Stellen Sie sich vor, Sie könnten Ihren Handwerker mit selbst gebackenem Kuchen entlohnen oder das Taxi zum Arzt mit einem Blumenstrauß aus dem eigenen Garten vergüten … Was nach einer utopischen Idee klingt, ist Alltag in der Wittener Tausch- und Aktivitäten-Börse. »Wir waren schon nachhaltig, da gab es den Begriff noch gar nicht«, so Teamleiterin Monika Ruthe.

Bezahlt wird mit Arbeitszeit

In diesem Jahr wurde die Initiative beim Nachhaltigkeitspreis der Stadtwerke Witten mit dem zweiten Platz ausgezeichnet. Getauscht wird in Witten aber schon seit 1996. Damals wurde die Gruppe nach dem Vorbild der bundesweit verbreiteten Tauschringe ins Leben gerufen. Viele der einstigen Gründungsmitglieder sind heute noch aktiv dabei.
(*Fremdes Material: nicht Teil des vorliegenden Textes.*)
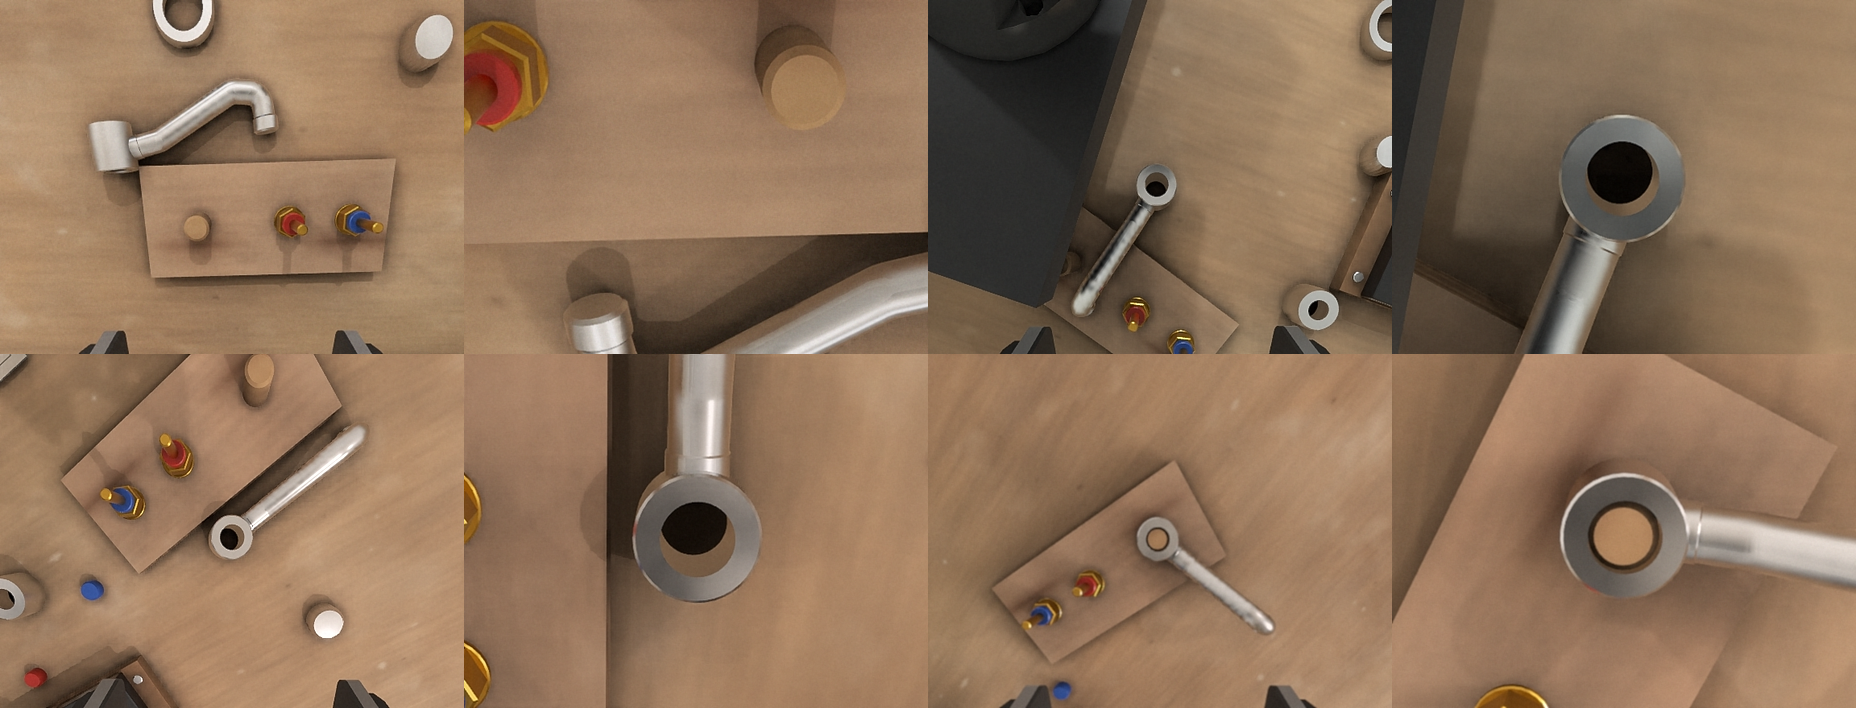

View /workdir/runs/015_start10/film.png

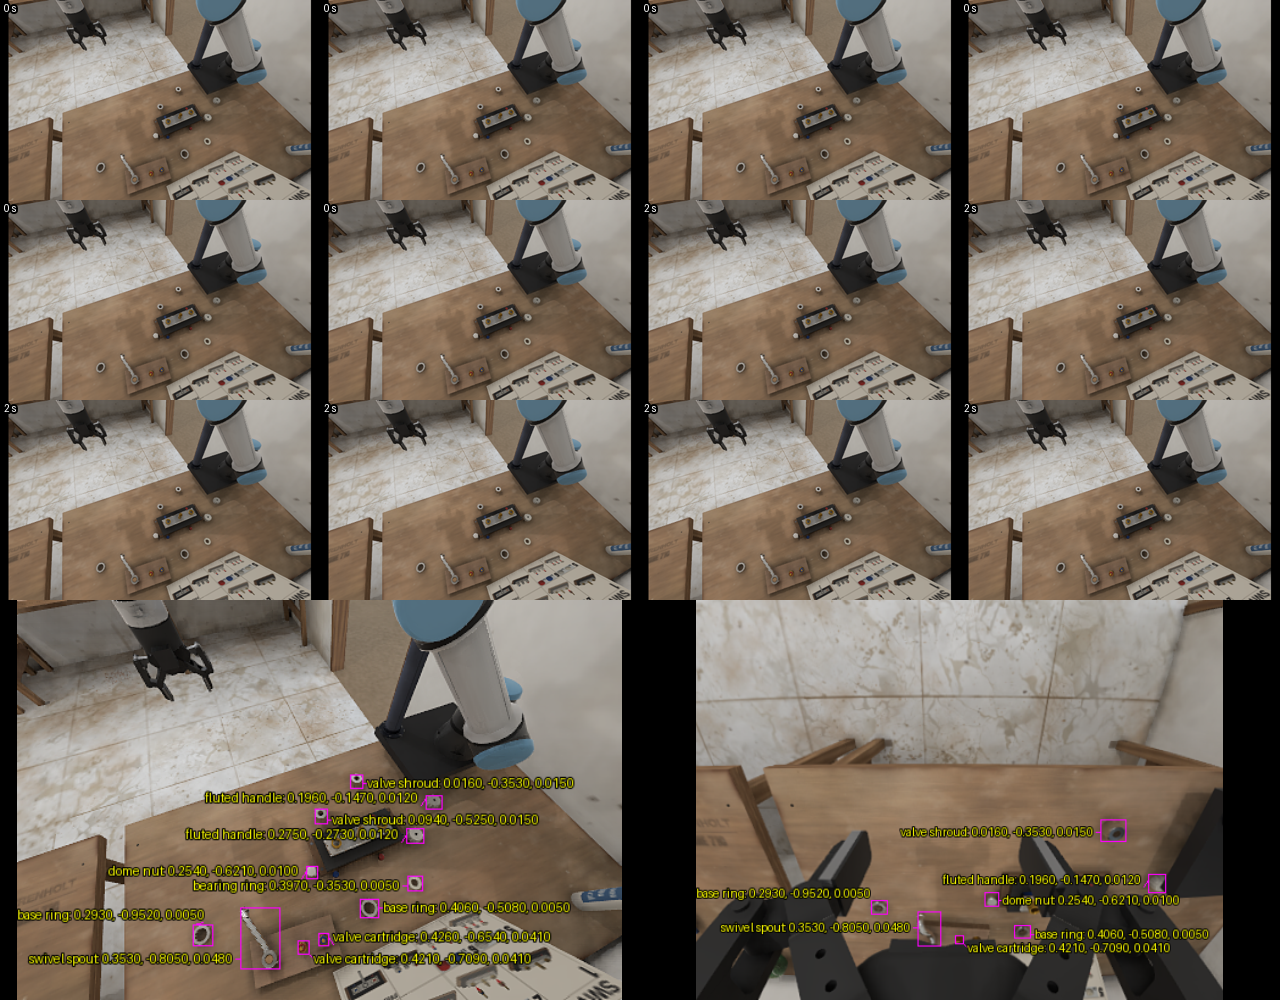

Das System ist ebenso einfach wie wirkungsvoll: Die Tauschfreudigen bezahlen nicht mit Geld, sondern mit einer ganz eigenen Währung, den sogenannten Talenten. 20 Talente entsprechen einer Stunde Arbeitszeit. »Wenn ich einen Kuchen backe und dafür anderthalb Stunden brauche, kann ich dafür entweder eine andere Leistung in Anspruch nehmen oder mir die 30 Talente auf meinem Zeitkonto gutschreiben lassen«, erklärt Monika Ruthe. »Der Vorteil ist, dass nicht zwangsläufig mit der gleichen Person getauscht werden muss. Stattdessen kann ein passendes Tauschgeschäft mit einem anderen Tauschpartner zu einer anderen Zeit getätigt werden.«

Von Putzpartys und Hochzeiten

Egal ob es um Lebensmittel, Reparaturen, Unterstützung im Haushalt oder Fahrdienste geht: Wer sucht, der findet! Monika Ruthe beispielsweise backt leidenschaftlich gern. Die so gesammelten Talente gibt sie meist für Handwerksleistungen aus. »Bei uns in der Tauschbörse engagieren sich einige altgediente Handwerker, die gerne vorbeikommen, wenn die Spülmaschine repariert oder eine Gardine aufgehängt werden muss. Ich wüsste gar nicht, was ich ohne sie machen sollte.« Auch Putzpartys habe es schon gegeben, sagt die Wittenerin. »Da haben Hausfrauen ein ganzes Haus komplett geputzt.« Eine Tauschpartnerin sei nach ihrem Skiunfall von mehreren Leuten parallel versorgt worden: »Einkaufen, waschen, Arztfahrten. Es hat gut funktioniert.« Selbst Hochzeiten und runde Geburtstage wurden mit gegenseitiger Unterstützung schon ausgerichtet. »Von der Tischdeko über das Büffet, die Hochzeitstorte und den Fotografen bis hin zum Aufräumdienst.« Kooperationen mit Tauschringen anderer Städte werden ebenso gern genutzt. »Bei einem Trip nach Hamburg habe ich Balkonkästen bepflanzt und erhielt dafür eine Übernachtungsmöglichkeit«, berichtet Monika Ruthe.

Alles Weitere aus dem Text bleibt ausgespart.